In buona sostanza non è stata indicata la tipologia di mezzi guidata (marca, modello e schede tecniche dei mezzi, anno di immatricolazione, caratteristiche tecniche degli ammortizzatori, esistenza o meno di sedili molleggiati, cadenza di interventi di manutenzione), i percorsi e le linee a cui è stato addetto, così come è stata del tutto omessa la descrizione delle caratteristiche stradali dei percorsi, tanto da non potersi escludere che l’istante fosse adibito a nuova linea tranviaria cittadina, certamente avente caratteristiche del tutto diverse, ad esempio, dalla guida di autobus obsoleti su percorsi accidentati.
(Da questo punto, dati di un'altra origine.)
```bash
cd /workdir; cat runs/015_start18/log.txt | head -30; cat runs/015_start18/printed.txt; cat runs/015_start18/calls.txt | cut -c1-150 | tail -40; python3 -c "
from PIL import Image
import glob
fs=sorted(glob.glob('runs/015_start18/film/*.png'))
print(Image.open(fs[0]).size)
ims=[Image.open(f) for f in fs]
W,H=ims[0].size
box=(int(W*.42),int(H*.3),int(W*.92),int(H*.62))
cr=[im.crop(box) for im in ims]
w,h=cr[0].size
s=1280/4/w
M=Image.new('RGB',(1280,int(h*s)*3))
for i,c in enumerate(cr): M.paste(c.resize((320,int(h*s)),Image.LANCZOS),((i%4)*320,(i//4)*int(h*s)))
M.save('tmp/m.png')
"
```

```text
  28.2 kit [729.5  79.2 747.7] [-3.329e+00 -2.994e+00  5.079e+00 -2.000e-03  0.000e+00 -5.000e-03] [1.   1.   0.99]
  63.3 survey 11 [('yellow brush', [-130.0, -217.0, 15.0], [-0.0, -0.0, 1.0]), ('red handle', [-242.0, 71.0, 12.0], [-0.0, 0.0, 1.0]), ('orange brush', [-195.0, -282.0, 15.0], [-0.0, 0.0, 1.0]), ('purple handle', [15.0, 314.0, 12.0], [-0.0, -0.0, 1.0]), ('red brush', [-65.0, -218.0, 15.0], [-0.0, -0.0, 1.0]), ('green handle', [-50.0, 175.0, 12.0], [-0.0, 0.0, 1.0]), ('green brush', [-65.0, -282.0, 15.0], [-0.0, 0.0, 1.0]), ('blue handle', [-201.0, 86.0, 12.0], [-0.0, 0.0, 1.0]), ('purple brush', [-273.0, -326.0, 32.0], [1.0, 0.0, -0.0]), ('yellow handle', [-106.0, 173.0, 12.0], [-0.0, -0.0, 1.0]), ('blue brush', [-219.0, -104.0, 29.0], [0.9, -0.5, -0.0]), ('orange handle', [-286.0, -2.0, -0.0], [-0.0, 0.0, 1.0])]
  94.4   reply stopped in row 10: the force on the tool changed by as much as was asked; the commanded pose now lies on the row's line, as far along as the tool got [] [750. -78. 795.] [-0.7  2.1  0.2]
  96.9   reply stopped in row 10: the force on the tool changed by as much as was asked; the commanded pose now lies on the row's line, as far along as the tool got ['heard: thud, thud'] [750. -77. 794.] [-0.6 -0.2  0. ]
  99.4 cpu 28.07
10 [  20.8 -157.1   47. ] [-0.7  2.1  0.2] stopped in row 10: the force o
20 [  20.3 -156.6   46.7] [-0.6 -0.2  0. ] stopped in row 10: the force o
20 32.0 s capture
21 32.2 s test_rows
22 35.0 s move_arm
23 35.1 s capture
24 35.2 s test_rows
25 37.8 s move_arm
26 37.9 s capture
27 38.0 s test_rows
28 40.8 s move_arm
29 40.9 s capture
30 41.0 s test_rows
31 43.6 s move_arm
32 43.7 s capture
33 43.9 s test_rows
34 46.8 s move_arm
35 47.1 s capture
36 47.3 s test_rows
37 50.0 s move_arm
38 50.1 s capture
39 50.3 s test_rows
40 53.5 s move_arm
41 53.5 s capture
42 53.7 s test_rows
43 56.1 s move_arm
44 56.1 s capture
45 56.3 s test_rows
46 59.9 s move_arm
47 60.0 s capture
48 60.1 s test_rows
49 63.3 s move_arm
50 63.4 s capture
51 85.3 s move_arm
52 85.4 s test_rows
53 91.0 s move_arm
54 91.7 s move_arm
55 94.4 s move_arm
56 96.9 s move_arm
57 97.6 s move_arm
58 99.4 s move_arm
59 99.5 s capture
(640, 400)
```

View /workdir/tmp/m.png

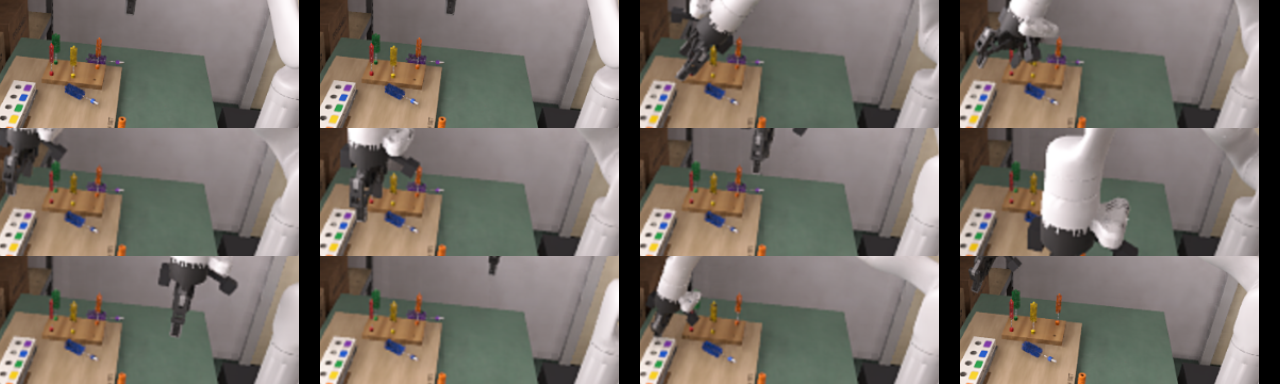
La relazione medica allegata dall’Inail evidenzia: “considerata la mansione effettuata di autista di linea urbana e considerata la similitudine con altri casi a conoscenza si è potuta valutare per analogia la tipologia e l’entità dell’esposizione al rischio denunciato addivenendo alla conclusione che per i mezzi utilizzati dal lavoratore in epoca successiva all’anno 2000 esiste ampia documentazione che attesta l’utilizzo di vetture con sedute ergonomiche e sistemi di ammortizzazione delle vibrazioni tali da rendere ininfluente l’esposizione lavorativa………volendo anche valutare ipotetica condizione in cui lo specifico lavoratore non rientrasse nelle situazioni ottimali di lavoro desunte dai documenti valutati per analogia e non prodotti dall’istante…dai rilievi anamnestici raccolti e dall’anamnesi riportata in denuncia e nel ricorso si evidenzia un esordio della patologia a partire dall’anno 2011 e quindi lontano dal periodo in cui si potrebbe azzardare una presunzione di rischio all’epoca (prima del 2000)”.
Tale documento, oltre a ribadire che il ricorrente non ha fornito elementi idonei, esclude con certezza l’esposizione a rischio in relazione ai mezzi in utilizzo dal 2000 e, pur solo “azzardata” esposizione nel periodo precedente, esclude che la medesima possa essere valutata quale eziologica di una patologia manifestatasi ad oltre 10 anni di distanza dalla (pur solo ipotizzata) esposizione a rischio.
La richiesta di CTU avanzata dal ricorrente non può supplire alle carenze probatorie che incombono sullo stesso, considerato, anche che la Consulenza d’ufficio non è un mezzo di ricerca della prova, ma è uno strumento di valutazione tecnica di dati ed elementi già acquisiti al fascicolo.
Per tali ragioni il ricorso viene dichiarato nullo.
Le spese di lite vengono compensate non essendo stato possibile giungere ad accertamento nel merito.